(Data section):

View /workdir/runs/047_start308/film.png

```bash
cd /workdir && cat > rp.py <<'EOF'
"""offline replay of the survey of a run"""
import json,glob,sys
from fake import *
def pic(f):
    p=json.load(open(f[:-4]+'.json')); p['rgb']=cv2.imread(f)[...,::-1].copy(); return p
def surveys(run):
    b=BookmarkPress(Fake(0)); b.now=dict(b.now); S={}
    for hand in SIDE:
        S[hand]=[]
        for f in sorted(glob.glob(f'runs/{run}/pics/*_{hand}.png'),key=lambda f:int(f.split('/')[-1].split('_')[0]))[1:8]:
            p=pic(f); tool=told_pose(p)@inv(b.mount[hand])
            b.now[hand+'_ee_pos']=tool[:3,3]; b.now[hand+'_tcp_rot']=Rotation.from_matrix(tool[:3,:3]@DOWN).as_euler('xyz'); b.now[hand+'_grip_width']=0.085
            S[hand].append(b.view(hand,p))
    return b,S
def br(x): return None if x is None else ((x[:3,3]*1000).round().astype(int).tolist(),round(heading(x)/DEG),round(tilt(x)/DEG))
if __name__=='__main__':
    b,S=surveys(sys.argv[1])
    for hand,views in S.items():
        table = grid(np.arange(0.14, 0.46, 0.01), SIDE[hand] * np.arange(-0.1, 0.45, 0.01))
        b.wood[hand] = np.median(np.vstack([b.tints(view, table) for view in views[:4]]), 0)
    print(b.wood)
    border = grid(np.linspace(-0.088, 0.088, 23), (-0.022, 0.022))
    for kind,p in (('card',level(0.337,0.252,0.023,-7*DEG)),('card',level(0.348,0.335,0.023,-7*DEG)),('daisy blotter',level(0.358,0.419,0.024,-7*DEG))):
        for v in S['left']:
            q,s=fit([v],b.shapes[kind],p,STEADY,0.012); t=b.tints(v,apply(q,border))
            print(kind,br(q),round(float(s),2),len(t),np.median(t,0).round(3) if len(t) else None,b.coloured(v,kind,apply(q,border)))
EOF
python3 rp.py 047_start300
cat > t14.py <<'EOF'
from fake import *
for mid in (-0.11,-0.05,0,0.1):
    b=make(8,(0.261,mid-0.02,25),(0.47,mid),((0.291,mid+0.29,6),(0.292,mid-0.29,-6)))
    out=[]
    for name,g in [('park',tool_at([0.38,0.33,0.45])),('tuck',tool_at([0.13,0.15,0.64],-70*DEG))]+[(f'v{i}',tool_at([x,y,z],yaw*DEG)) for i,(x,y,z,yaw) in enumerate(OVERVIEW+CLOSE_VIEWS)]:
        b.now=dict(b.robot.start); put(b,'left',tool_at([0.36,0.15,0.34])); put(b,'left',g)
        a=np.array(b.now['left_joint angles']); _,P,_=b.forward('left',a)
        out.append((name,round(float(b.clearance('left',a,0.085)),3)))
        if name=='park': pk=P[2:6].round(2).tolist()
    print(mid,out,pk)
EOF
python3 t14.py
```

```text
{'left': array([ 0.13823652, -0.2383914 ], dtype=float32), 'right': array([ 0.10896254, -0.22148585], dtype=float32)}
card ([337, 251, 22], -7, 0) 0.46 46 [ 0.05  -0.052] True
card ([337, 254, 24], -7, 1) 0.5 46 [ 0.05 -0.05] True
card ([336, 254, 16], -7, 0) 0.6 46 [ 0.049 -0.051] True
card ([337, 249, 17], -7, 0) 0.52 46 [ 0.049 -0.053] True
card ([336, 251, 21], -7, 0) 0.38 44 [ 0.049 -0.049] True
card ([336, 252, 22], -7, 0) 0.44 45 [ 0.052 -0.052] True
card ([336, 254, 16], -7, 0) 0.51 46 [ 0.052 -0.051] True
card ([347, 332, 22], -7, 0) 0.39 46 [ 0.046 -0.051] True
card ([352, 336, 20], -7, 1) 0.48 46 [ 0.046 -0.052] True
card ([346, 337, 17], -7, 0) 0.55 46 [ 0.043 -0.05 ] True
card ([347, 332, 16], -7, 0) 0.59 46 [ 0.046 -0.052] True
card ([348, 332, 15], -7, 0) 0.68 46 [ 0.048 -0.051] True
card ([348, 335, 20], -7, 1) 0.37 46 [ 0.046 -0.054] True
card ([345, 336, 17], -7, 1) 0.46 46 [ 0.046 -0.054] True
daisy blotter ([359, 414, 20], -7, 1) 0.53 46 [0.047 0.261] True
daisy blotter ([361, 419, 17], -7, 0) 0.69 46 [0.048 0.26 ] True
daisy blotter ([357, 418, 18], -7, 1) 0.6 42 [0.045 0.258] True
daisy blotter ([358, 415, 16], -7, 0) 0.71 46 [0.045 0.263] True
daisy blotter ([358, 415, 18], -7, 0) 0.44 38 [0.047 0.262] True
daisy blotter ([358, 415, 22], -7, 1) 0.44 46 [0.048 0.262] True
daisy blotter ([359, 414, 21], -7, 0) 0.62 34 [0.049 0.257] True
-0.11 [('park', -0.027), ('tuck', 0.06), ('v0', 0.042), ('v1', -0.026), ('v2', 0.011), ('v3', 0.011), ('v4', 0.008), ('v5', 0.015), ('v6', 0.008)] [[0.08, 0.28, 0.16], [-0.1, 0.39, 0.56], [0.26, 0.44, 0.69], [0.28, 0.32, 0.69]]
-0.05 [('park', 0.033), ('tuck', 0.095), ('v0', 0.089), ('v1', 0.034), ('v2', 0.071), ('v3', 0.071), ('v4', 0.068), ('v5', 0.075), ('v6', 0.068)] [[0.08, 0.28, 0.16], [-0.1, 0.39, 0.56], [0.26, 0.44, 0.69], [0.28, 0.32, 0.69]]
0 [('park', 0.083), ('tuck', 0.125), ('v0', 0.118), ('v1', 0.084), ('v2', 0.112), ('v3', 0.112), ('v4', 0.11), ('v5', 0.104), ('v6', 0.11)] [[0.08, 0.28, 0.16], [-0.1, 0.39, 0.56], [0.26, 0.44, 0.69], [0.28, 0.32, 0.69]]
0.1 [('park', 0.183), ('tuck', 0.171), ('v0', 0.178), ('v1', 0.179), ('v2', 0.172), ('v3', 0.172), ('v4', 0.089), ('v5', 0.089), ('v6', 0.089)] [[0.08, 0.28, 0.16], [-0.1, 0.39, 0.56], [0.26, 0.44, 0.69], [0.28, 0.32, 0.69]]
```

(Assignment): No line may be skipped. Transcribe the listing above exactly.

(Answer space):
View /workdir/runs/047_start308/film.png

```bash
cd /workdir && cat > rp.py <<'EOF'
"""offline replay of the survey of a run"""
import json,glob,sys
from fake import *
def pic(f):
    p=json.load(open(f[:-4]+'.json')); p['rgb']=cv2.imread(f)[...,::-1].copy(); return p
def surveys(run):
    b=BookmarkPress(Fake(0)); b.now=dict(b.now); S={}
    for hand in SIDE:
        S[hand]=[]
        for f in sorted(glob.glob(f'runs/{run}/pics/*_{hand}.png'),key=lambda f:int(f.split('/')[-1].split('_')[0]))[1:8]:
            p=pic(f); tool=told_pose(p)@inv(b.mount[hand])
            b.now[hand+'_ee_pos']=tool[:3,3]; b.now[hand+'_tcp_rot']=Rotation.from_matrix(tool[:3,:3]@DOWN).as_euler('xyz'); b.now[hand+'_grip_width']=0.085
            S[hand].append(b.view(hand,p))
    return b,S
def br(x): return None if x is None else ((x[:3,3]*1000).round().astype(int).tolist(),round(heading(x)/DEG),round(tilt(x)/DEG))
if __name__=='__main__':
    b,S=surveys(sys.argv[1])
    for hand,views in S.items():
        table = grid(np.arange(0.14, 0.46, 0.01), SIDE[hand] * np.arange(-0.1, 0.45, 0.01))
        b.wood[hand] = np.median(np.vstack([b.tints(view, table) for view in views[:4]]), 0)
    print(b.wood)
    border = grid(np.linspace(-0.088, 0.088, 23), (-0.022, 0.022))
    for kind,p in (('card',level(0.337,0.252,0.023,-7*DEG)),('card',level(0.348,0.335,0.023,-7*DEG)),('daisy blotter',level(0.358,0.419,0.024,-7*DEG))):
        for v in S['left']:
            q,s=fit([v],b.shapes[kind],p,STEADY,0.012); t=b.tints(v,apply(q,border))
            print(kind,br(q),round(float(s),2),len(t),np.median(t,0).round(3) if len(t) else None,b.coloured(v,kind,apply(q,border)))
EOF
python3 rp.py 047_start300
cat > t14.py <<'EOF'
from fake import *
for mid in (-0.11,-0.05,0,0.1):
    b=make(8,(0.261,mid-0.02,25),(0.47,mid),((0.291,mid+0.29,6),(0.292,mid-0.29,-6)))
    out=[]
    for name,g in [('park',tool_at([0.38,0.33,0.45])),('tuck',tool_at([0.13,0.15,0.64],-70*DEG))]+[(f'v{i}',tool_at([x,y,z],yaw*DEG)) for i,(x,y,z,yaw) in enumerate(OVERVIEW+CLOSE_VIEWS)]:
        b.now=dict(b.robot.start); put(b,'left',tool_at([0.36,0.15,0.34])); put(b,'left',g)
        a=np.array(b.now['left_joint angles']); _,P,_=b.forward('left',a)
        out.append((name,round(float(b.clearance('left',a,0.085)),3)))
        if name=='park': pk=P[2:6].round(2).tolist()
    print(mid,out,pk)
EOF
python3 t14.py
```

```text
{'left': array([ 0.13823652, -0.2383914 ], dtype=float32), 'right': array([ 0.10896254, -0.22148585], dtype=float32)}
card ([337, 251, 22], -7, 0) 0.46 46 [ 0.05  -0.052] True
card ([337, 254, 24], -7, 1) 0.5 46 [ 0.05 -0.05] True
card ([336, 254, 16], -7, 0) 0.6 46 [ 0.049 -0.051] True
card ([337, 249, 17], -7, 0) 0.52 46 [ 0.049 -0.053] True
card ([336, 251, 21], -7, 0) 0.38 44 [ 0.049 -0.049] True
card ([336, 252, 22], -7, 0) 0.44 45 [ 0.052 -0.052] True
card ([336, 254, 16], -7, 0) 0.51 46 [ 0.052 -0.051] True
card ([347, 332, 22], -7, 0) 0.39 46 [ 0.046 -0.051] True
card ([352, 336, 20], -7, 1) 0.48 46 [ 0.046 -0.052] True
card ([346, 337, 17], -7, 0) 0.55 46 [ 0.043 -0.05 ] True
card ([347, 332, 16], -7, 0) 0.59 46 [ 0.046 -0.052] True
card ([348, 332, 15], -7, 0) 0.68 46 [ 0.048 -0.051] True
card ([348, 335, 20], -7, 1) 0.37 46 [ 0.046 -0.054] True
card ([345, 336, 17], -7, 1) 0.46 46 [ 0.046 -0.054] True
daisy blotter ([359, 414, 20], -7, 1) 0.53 46 [0.047 0.261] True
daisy blotter ([361, 419, 17], -7, 0) 0.69 46 [0.048 0.26 ] True
daisy blotter ([357, 418, 18], -7, 1) 0.6 42 [0.045 0.258] True
daisy blotter ([358, 415, 16], -7, 0) 0.71 46 [0.045 0.263] True
daisy blotter ([358, 415, 18], -7, 0) 0.44 38 [0.047 0.262] True
daisy blotter ([358, 415, 22], -7, 1) 0.44 46 [0.048 0.262] True
daisy blotter ([359, 414, 21], -7, 0) 0.62 34 [0.049 0.257] True
-0.11 [('park', -0.027), ('tuck', 0.06), ('v0', 0.042), ('v1', -0.026), ('v2', 0.011), ('v3', 0.011), ('v4', 0.008), ('v5', 0.015), ('v6', 0.008)] [[0.08, 0.28, 0.16], [-0.1, 0.39, 0.56], [0.26, 0.44, 0.69], [0.28, 0.32, 0.69]]
-0.05 [('park', 0.033), ('tuck', 0.095), ('v0', 0.089), ('v1', 0.034), ('v2', 0.071), ('v3', 0.071), ('v4', 0.068), ('v5', 0.075), ('v6', 0.068)] [[0.08, 0.28, 0.16], [-0.1, 0.39, 0.56], [0.26, 0.44, 0.69], [0.28, 0.32, 0.69]]
0 [('park', 0.083), ('tuck', 0.125), ('v0', 0.118), ('v1', 0.084), ('v2', 0.112), ('v3', 0.112), ('v4', 0.11), ('v5', 0.104), ('v6', 0.11)] [[0.08, 0.28, 0.16], [-0.1, 0.39, 0.56], [0.26, 0.44, 0.69], [0.28, 0.32, 0.69]]
0.1 [('park', 0.183), ('tuck', 0.171), ('v0', 0.178), ('v1', 0.179), ('v2', 0.172), ('v3', 0.172), ('v4', 0.089), ('v5', 0.089), ('v6', 0.089)] [[0.08, 0.28, 0.16], [-0.1, 0.39, 0.56], [0.26, 0.44, 0.69], [0.28, 0.32, 0.69]]
```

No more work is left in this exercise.